Even if comparisons and correlations are drawn between Iraq and Afghanistan – or even Egypt and Afghanistan – the fact remains that the landlocked Central Asian country presents a unique case, and nothing can be said for certain: in the present, or for the future beyond 2014. That is why even Pakistan has supported the Afghan-led, Afghan-owned peace process, and is doing all it can to bring the Afghan Taliban to the negotiating table – if the Afghan Taliban continue to fight international troops and the ANSF, it will give the TTP all the more reason to oppose the Pakistani state militarily and to continue their terrorist activities throughout Pakistan with the aim of undoing the Constitution – something that General Pervez Musharraf did for a short period (i.e. held the Constitution in abeyance) and is now facing treason charges in a special court – and replacing it with draconian Sharia law imposed by the threat of bullets, bombs, death and execution. Who knows – if the U.S. fails to get Afghanistan to agree to a bilateral security arrangement beyond 2014, the Afghan Taliban may even renew their “friendship” with Al-Qaeda, thereby providing the latter with another base to continue their global jihad and upset the peace, stability, security and social fabric of other countries, Muslim and non-Muslim.
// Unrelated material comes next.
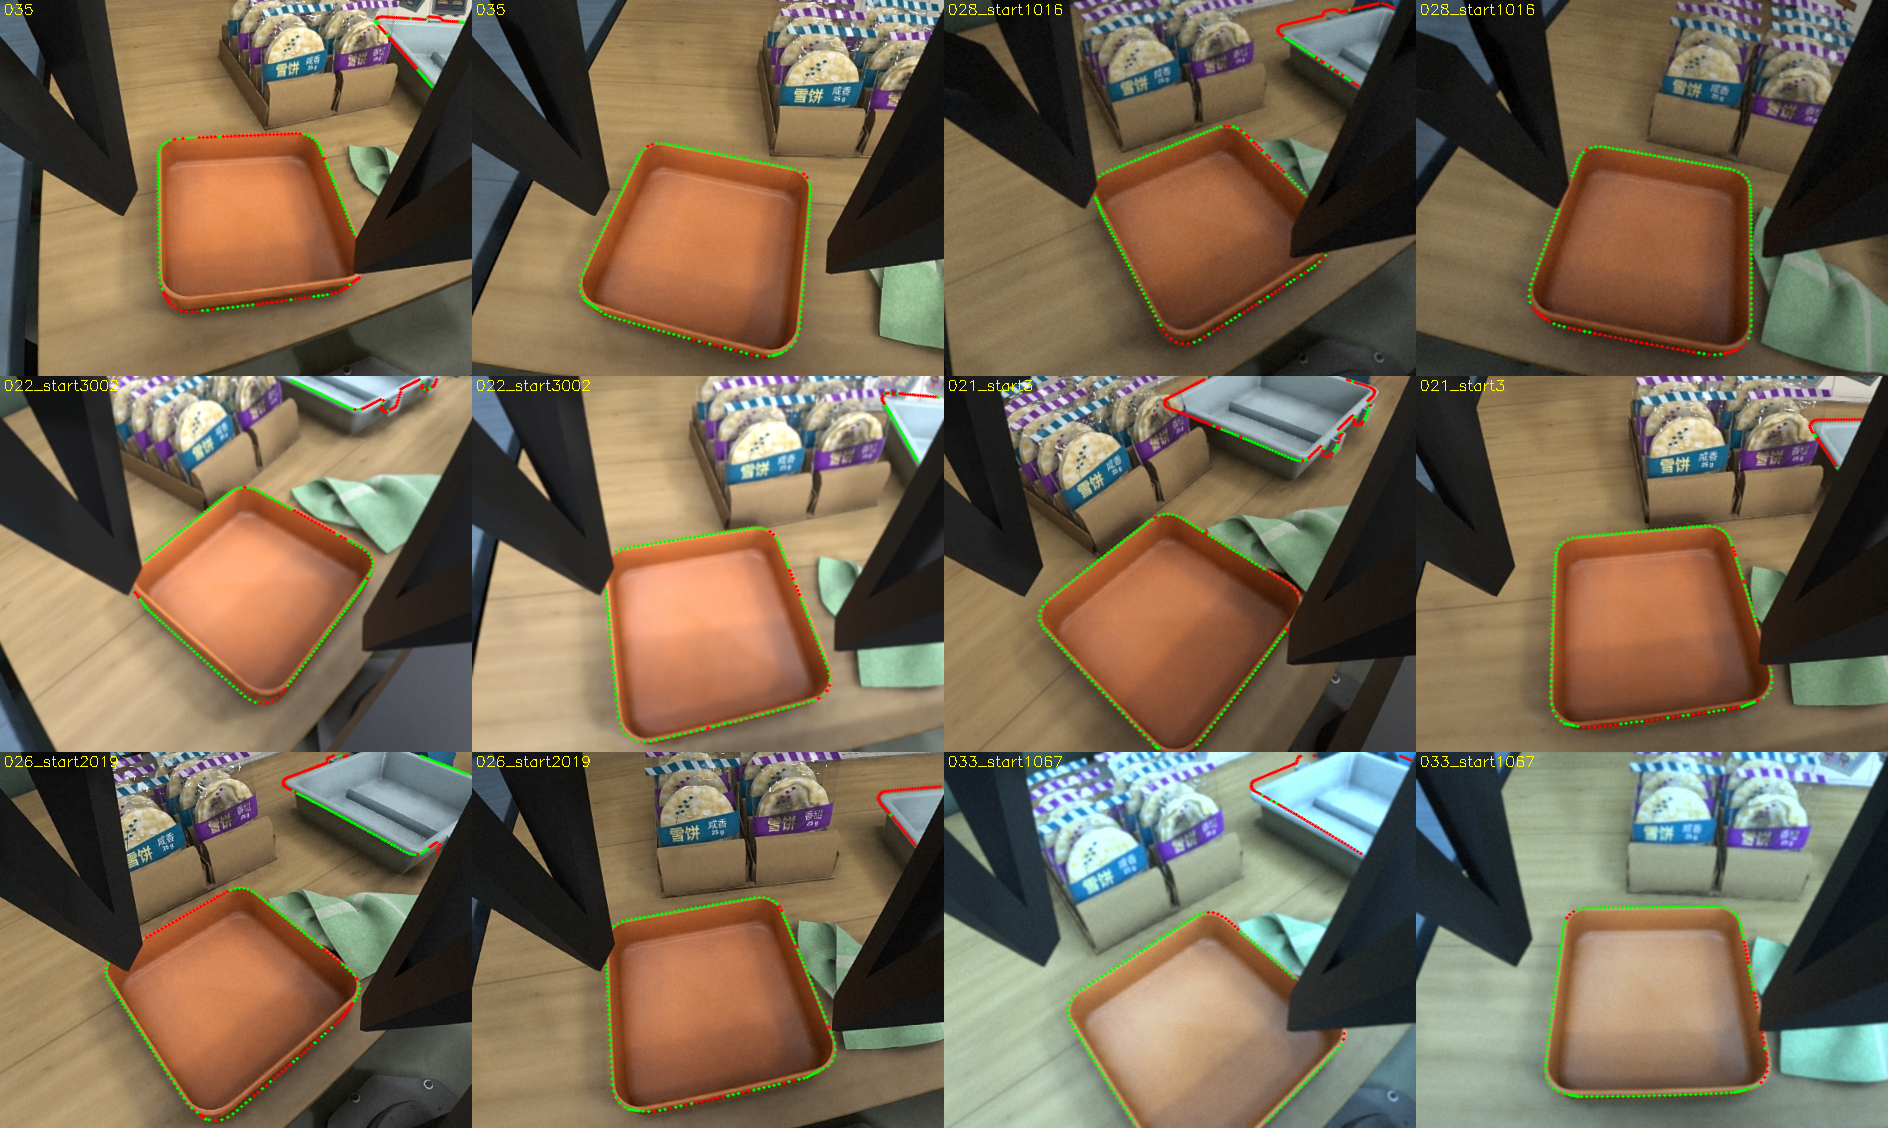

The coming few months, especially until the April elections, will be crucial for Iraq: if Ramadi and Fallujah are not wrested from Al-Qaeda control, then the elections may also be messy (read: bloody) and PM Maliki may find it tough to return to power. Till then, both the U.S. and Afghanistan (President Karzai, as well as those running for President in April 2014) should look very closely at Iraq – as closely as the Pakistani security apparatus (and some enlightened politicians) is studying the situation there.